Hint: Atomic structure is the structure of an atom that consists of a nucleus (the centre) and protons (positively charged) and neutrons (neutral). The electrons, which are negatively charged particles, revolve around the nucleus's core.

Complete answer:
The planetary model was proposed first by the Bohr Model of the hydrogen atom, but the electrons were assumed later. The concept was that the atoms' structure could be quantified. According to Bohr, electrons orbited the nucleus in complex orbits or shells with a fixed radius. Only the shells with the radius defined by the equation below were permitted, and electrons were not permitted to exist within them. The approved atomic radius value can be determined using the following equation:
 $ r\left( n \right) = {n^2} \times r\left( 1 \right) $
Where,
The number $ n $ is a positive integer.
The smallest radius allowed for the hydrogen atom, also known as the Bohr's radius, is $ r\left( 1 \right). $
 $ r\left( 1 \right) = {0.52910^{ - 10}}m $ is the magnitude of Bohr's radius.

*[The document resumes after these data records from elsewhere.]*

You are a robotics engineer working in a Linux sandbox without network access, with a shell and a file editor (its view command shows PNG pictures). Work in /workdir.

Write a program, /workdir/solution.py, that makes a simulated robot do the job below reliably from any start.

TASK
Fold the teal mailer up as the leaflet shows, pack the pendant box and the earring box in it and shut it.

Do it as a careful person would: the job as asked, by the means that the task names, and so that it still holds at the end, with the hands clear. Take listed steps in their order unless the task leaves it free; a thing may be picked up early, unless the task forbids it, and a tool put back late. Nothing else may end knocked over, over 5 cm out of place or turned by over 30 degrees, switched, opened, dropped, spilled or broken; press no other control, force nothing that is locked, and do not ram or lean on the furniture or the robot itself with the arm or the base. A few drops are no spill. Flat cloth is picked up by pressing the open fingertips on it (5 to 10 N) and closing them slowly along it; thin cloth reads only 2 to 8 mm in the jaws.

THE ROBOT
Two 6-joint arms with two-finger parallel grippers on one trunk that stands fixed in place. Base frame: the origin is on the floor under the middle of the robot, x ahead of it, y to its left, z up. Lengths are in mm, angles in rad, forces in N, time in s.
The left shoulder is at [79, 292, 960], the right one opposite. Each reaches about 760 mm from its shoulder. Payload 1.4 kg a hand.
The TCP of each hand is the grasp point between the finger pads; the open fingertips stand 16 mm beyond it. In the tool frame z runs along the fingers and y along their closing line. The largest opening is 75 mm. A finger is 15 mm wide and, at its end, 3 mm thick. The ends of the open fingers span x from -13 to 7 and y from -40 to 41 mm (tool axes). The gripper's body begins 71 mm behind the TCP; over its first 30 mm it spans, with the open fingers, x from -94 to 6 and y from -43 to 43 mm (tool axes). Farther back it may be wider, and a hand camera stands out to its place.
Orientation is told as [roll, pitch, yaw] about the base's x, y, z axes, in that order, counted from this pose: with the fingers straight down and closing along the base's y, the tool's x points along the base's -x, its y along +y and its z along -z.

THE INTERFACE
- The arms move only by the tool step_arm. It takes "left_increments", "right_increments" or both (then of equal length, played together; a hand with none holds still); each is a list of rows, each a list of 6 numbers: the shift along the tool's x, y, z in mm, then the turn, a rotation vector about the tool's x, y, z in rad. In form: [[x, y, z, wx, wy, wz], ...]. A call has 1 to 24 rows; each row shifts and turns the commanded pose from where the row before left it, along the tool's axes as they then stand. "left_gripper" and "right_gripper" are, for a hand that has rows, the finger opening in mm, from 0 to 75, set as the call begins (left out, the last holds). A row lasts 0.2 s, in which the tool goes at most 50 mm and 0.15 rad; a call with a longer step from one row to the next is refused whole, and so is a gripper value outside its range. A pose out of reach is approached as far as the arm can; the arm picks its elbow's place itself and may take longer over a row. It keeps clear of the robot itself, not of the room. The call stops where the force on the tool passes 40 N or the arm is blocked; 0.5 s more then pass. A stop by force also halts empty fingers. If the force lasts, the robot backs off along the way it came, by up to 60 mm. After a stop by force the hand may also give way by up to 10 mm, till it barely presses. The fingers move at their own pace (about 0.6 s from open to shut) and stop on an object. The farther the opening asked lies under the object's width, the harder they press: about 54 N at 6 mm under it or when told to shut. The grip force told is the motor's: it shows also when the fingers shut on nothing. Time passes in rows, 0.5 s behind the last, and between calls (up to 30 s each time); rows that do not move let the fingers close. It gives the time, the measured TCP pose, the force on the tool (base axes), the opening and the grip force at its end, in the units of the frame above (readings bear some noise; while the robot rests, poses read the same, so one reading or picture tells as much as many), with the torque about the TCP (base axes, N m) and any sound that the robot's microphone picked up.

By considering electrons in circular, quantized orbits, Bohr measured the energy of an electron in the nth stage of hydrogen:
 $ E\left( n \right) = - \dfrac{1}{{{n^2}}} \times 13.6\,eV $ [Where, the lowest possible energy of a hydrogen electron $ E\left( 1 \right) $ is $ 13.6{\text{ }}eV $ .]
Now, coming to the question, the ground ionisation energy of hydrogen is : $ 13.6eV $
 $ En{\text{ }} = {\text{ }} - {\text{ }}13.6{\text{ }} \times {\text{ }}{Z^2}/{n^2} $
 $ E{\text{ }} = {\text{ }}{E_4} - {\text{ }}{E_3} $
 $ E{\text{ }} = {\text{ }} - {\text{ }}13.6{\text{ }} \times {\text{ }}{5^2}{\text{ }}\{ 1/{4^2}{\text{ }} - {\text{ }}1/{3^2}) $ $ $
 $ E{\text{ }} = {\text{ }} - {\text{ }}13.6{\text{ }} \times {\text{ }}25{\text{ }} \times {\text{ }}\left\{ { - 7/144} \right\} $ = $ 16.53eV $
So, the correct option is: (4) $ 16.53\,eV $ .

Note:
The obtained energy is always negative, with the most negative value being for the ground state $ n{\text{ }} = 1 $ . The energy of an electron in orbit is proportional to the energy of an electron totally isolated from its nucleus, $ n = \infty $ which is equal to $ 0{\text{ }}eV $ . Since an electron in a fixed orbit around the nucleus is more stable than an electron far away from the nucleus, the energy of an electron in orbit is always negative.